It is contended in behalf of the town council of South Kingstown that chapter 923, § 2, repealed chapter 710, § 18, because the latter is inconsistent with the former. It is a matter of common knowledge that there are many Seventh Day Baptists, so called, living in Hopkinton, who observe Saturday as their Sabbath, and as the election for general officers and for senator and representatives falls by statute on the first Wednesday in April, a three days adjournment therefrom would invariably fall on Saturday, a day on which the Seventh Day Baptists, from principle, perform no secular duties. Doubtless when chapter 885 was passed, dividing Hopkinton into voting districts, the three day provision of chapter 10 escaped attention and was not thought of until the next general election was approaching, when chapter 923 was passed for its benefit to remedy the difficulty.
Does chapter 923 repeal section 18 of chapter 710? We think not. The general rule of interpretation of statutes is that a general statute shall not repeal a special statute unless the purpose so to do is clearly manifest. City of Providence v. Union R.R. Co., 12 R.I. 473; Verry v. School Committee, 12 R.I. 578; State v. Champlin, 16 R.I. 453; Tripp v. Torrey, 17 R.I. 359. In the words of Chancellor Kent: "It is an established rule in the exposition of statutes, that the intention of the language is to be deduced from a view of the whole and of every part of a statute, taken and compared together. The real intention when accurately ascertained, will always prevail over the literal sense of terms. . . The great object of the maxims of interpretation is to discover the true intention of the law." 1 Kent Comment. 461, 468. To the same purport is the language of Chief Justice Durfee in Dawley v. Probate Court, 16 R.I. 696, viz.: "We like always in construing a statute, to take the words literally, assuming that the General Assembly have chosen such as readily express their intent. This cannot always be done, for it sometimes happens that words have been used that taken literally are inconsistent with the predominating purpose. The cases are numerous in which the literal meaning of words and phrases has been restrained or extended by construction to suit the legislative intent."
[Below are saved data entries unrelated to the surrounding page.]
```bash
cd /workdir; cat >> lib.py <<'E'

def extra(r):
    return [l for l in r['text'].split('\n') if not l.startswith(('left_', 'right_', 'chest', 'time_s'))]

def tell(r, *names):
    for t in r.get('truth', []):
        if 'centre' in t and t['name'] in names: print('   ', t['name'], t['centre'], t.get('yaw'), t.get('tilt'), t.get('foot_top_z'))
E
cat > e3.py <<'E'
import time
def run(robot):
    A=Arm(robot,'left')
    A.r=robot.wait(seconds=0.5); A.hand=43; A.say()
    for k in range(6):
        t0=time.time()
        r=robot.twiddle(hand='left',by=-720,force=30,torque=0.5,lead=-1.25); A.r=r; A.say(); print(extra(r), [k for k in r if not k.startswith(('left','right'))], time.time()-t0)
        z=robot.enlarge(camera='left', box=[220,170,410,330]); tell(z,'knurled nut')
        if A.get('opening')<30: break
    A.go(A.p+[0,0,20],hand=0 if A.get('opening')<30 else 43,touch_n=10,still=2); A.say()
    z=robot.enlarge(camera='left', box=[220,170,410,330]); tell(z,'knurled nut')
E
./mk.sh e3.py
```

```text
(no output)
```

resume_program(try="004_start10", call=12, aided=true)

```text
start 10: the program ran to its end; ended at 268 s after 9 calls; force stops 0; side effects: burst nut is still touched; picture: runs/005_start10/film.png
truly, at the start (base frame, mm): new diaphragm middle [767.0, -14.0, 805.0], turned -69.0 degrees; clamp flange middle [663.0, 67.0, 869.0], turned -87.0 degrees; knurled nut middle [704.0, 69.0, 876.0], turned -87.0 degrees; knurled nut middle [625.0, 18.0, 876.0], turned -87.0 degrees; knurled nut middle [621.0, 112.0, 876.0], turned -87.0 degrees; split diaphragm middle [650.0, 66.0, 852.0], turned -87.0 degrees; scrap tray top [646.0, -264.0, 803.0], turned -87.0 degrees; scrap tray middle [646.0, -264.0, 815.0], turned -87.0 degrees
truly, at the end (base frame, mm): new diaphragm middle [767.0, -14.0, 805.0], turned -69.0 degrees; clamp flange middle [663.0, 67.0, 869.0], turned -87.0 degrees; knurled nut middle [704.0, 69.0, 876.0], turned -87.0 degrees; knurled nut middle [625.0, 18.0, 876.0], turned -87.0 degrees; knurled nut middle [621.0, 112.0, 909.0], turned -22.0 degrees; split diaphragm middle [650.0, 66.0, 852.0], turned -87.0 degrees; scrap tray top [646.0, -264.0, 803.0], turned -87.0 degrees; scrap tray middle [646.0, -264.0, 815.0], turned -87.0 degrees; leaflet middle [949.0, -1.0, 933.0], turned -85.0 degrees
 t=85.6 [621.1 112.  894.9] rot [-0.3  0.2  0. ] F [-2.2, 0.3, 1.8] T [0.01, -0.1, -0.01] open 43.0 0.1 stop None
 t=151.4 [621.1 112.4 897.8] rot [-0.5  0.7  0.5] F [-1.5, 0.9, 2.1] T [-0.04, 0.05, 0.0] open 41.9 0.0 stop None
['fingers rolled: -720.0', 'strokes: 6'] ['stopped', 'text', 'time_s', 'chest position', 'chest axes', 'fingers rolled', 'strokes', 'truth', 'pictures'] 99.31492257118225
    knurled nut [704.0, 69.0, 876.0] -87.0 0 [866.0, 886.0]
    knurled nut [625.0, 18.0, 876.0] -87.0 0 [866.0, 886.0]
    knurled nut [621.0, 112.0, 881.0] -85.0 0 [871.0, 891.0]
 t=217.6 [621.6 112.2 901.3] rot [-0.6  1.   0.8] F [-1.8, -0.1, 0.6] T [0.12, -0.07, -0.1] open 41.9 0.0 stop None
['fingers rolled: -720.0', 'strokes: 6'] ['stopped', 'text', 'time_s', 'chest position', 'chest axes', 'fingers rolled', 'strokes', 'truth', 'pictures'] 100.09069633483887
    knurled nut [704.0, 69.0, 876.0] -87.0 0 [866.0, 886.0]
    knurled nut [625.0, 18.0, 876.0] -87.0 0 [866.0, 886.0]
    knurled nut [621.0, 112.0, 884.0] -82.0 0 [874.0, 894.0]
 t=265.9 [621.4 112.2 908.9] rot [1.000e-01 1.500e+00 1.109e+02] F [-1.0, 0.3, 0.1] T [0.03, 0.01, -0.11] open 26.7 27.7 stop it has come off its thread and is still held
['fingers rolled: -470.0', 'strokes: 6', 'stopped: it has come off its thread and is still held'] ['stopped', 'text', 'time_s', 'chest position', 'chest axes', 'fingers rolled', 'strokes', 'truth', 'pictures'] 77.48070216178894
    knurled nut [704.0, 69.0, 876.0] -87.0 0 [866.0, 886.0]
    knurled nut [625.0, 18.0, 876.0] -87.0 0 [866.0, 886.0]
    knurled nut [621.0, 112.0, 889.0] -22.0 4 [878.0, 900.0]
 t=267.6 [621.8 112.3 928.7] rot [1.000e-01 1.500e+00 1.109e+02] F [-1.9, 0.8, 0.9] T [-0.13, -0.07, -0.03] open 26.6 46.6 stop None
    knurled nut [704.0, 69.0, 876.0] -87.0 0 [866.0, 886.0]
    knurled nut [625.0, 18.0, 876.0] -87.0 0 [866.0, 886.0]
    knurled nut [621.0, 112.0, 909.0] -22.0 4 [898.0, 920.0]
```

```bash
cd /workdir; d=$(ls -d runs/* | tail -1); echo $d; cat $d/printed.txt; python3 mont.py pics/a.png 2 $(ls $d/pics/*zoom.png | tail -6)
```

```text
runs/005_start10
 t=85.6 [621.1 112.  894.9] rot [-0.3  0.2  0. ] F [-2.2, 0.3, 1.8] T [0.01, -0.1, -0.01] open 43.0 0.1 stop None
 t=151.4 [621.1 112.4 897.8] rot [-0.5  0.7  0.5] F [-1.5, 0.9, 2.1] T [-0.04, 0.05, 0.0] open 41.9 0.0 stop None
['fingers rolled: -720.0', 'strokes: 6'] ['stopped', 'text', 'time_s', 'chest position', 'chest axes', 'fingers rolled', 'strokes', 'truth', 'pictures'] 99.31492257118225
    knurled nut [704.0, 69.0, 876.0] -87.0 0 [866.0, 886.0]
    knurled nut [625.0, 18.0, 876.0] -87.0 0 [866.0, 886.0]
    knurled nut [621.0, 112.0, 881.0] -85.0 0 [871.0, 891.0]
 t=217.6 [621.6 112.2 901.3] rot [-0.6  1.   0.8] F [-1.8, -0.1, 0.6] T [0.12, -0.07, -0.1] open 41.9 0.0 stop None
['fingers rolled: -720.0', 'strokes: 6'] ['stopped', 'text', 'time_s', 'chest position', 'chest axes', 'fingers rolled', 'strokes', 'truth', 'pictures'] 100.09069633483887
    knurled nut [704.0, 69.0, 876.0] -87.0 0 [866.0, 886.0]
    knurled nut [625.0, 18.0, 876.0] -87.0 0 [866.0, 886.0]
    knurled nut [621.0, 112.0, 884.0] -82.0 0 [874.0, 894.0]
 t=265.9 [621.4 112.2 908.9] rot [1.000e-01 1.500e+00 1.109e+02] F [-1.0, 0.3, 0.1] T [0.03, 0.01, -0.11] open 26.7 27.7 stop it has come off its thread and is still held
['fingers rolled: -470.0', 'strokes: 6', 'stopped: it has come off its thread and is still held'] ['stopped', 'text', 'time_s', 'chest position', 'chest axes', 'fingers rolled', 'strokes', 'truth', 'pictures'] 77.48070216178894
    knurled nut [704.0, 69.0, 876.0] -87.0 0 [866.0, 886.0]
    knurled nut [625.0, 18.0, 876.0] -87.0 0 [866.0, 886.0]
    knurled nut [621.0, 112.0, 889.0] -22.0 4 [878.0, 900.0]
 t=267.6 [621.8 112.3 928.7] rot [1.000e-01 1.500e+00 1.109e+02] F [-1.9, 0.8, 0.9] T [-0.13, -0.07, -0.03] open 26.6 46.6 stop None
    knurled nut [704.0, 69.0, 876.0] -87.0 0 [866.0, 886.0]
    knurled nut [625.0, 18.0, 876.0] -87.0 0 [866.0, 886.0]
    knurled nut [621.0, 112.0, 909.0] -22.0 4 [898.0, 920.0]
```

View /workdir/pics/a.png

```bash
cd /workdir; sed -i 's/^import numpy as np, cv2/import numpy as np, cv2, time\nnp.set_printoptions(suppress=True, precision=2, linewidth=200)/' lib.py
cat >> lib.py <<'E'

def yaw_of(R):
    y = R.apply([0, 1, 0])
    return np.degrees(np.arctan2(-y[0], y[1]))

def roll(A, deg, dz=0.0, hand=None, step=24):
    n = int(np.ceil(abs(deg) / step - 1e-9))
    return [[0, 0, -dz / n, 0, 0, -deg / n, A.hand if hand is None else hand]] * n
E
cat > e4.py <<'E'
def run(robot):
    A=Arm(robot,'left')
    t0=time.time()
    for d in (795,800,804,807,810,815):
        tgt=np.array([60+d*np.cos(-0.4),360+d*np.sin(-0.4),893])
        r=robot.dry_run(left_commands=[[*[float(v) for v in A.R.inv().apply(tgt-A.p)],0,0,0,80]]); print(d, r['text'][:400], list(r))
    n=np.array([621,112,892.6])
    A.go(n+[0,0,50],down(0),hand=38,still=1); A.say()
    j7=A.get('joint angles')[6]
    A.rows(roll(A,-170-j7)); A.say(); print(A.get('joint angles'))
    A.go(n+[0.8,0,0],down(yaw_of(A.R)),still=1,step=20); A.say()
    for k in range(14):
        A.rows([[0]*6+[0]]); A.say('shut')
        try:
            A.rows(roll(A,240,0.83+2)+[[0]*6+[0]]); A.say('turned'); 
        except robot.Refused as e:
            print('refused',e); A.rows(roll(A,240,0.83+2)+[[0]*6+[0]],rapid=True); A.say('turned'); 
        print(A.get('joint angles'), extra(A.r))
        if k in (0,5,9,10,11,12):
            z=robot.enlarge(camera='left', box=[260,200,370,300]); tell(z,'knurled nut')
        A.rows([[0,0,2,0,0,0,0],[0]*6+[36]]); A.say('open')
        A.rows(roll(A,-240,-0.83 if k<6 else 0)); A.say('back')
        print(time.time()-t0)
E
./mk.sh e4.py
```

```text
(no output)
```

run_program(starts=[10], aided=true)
In New Jersey the rule is laid down by Mr. Justice Magie in Brown v. Mullica Township, 48 N.J. Law, 447, 448, in this wise (omitting the names of numerous cases cited): "It has been well settled in this state that a general law on a subject matter, which has been provided for in certain localities by special law, will not, although it contain a general repeal of acts inconsistent with it, annul or alter the special provisions in those localities." (Citing cases.) "But if the general law expressly repeals the special laws, or shows by implication a manifest intent to supersede their provisions, the latter must yield." (Citing cases.) See also Gurney v. Walsham, 16 R.I. 698; Dodge v. Walsham, 16 R.I. 704; Smith v. The People, 47 N.Y. 330.
Is not the intention of the General Assembly in the statutes referred to, perfectly clear to every careful reader thereof? By chapter 710, § 18, it meant to apply a different rule to South Kingstown from the one then applicable to other towns. By chapter 923 it meant to make still another exception to chapter 10, § 18, in favor of Hopkinton, and to that end it simply amended said last mentioned section; the very first words of chapter 923 being, "Section 18 of chapter 10 of the Public Statutes is so amended as to read as follows," and then succeeds § 18 as amended, and in the next section is the repealing clause above referred to.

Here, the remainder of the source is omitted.